1. Beehiiv — best all-around for serious growth

Beehiiv was built by former Morning Brew operators, and it shows in the growth tooling. The referral program, the Boosts network (you get paid to recommend other newsletters, and pay to be recommended), and a genuinely usable website/SEO layer are all native — not bolted on. The free tier covers up to 2,500 subscribers, and the analytics actually segment by acquisition source so you can double down on what’s working.

It’s the strongest pick if your goal is to treat the newsletter like a media business rather than a hobby. New readers get a 20% discount for their first 3 months through a partner link, which softens the jump to a paid plan. For the full feature-by-feature breakdown, see our Beehiiv Review 2026: The Complete Newsletter Platform Guide.

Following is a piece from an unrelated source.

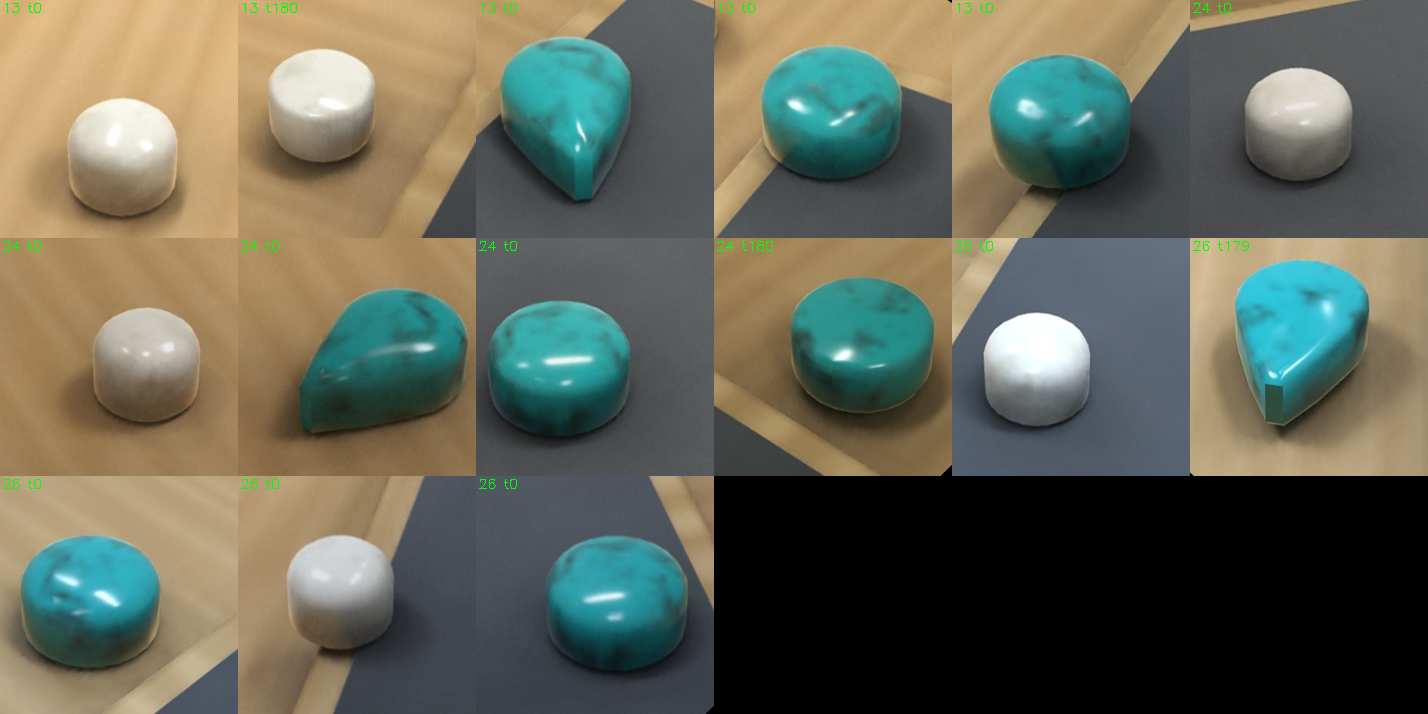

2. Substack — best for writers who want zero setup

Substack remains the fastest way to publish and the easiest to recommend to a non-technical writer. The trade-off is the 10% cut of every paid subscription on top of payment processing — fine when you’re small, expensive once you’re earning real money. Its Notes feed and built-in discovery can jump-start an audience from nothing, which is its real edge.

3. Kit (formerly ConvertKit) — best automation for product sellers

Kit shines if you sell courses, digital products, or run launch sequences. Visual automations, tagging, and commerce are first-class. The free tier reaches 10,000 subscribers, but advanced automation lives behind the Creator Pro tier. Less of a “media” platform than Beehiiv, more of a marketing engine.

4. Mailchimp — best for businesses already in the ecosystem

Mailchimp is the legacy default and integrates with nearly everything. For a pure creator newsletter it’s overkill and gets pricey fast as your contact count climbs, but if you’re running an e-commerce store and want email under the same roof, it earns its spot.

5–7. The specialists

Ghost (best if you want to own the software outright and don’t mind self-hosting), MailerLite (best budget pick with a clean editor), and ConvertKit Commerce alternatives like Patreon round out the list for narrower use cases.

The honest verdict

If you’re building an audience you intend to monetize, Beehiiv vs Substack is the real decision. Substack wins on day-one simplicity; Beehiiv wins on everything that compounds — referrals, ad revenue, SEO, and keeping more of your subscription income. For most creators in 2026, that compounding is worth the slightly steeper learning curve.

Frequently Asked Questions

Is Beehiiv better than Substack for making money?

For most creators, yes. Substack takes 10% of paid subscriptions, while Beehiiv lets you keep your subscription revenue and adds extra income streams through its ad network and Boosts. Substack is still easier to start with.

What’s the best free newsletter platform in 2026?

Beehiiv (free up to 2,500 subscribers) and Kit (free up to 10,000) lead on free tiers. Beehiiv’s free plan includes more growth tooling; Kit’s includes a higher subscriber ceiling.

Can I move my existing newsletter to Beehiiv?

Yes. Beehiiv supports CSV imports and offers guided migrations from Substack, Mailchimp, and other platforms, preserving your subscriber list and, in most cases, your paid subscriptions.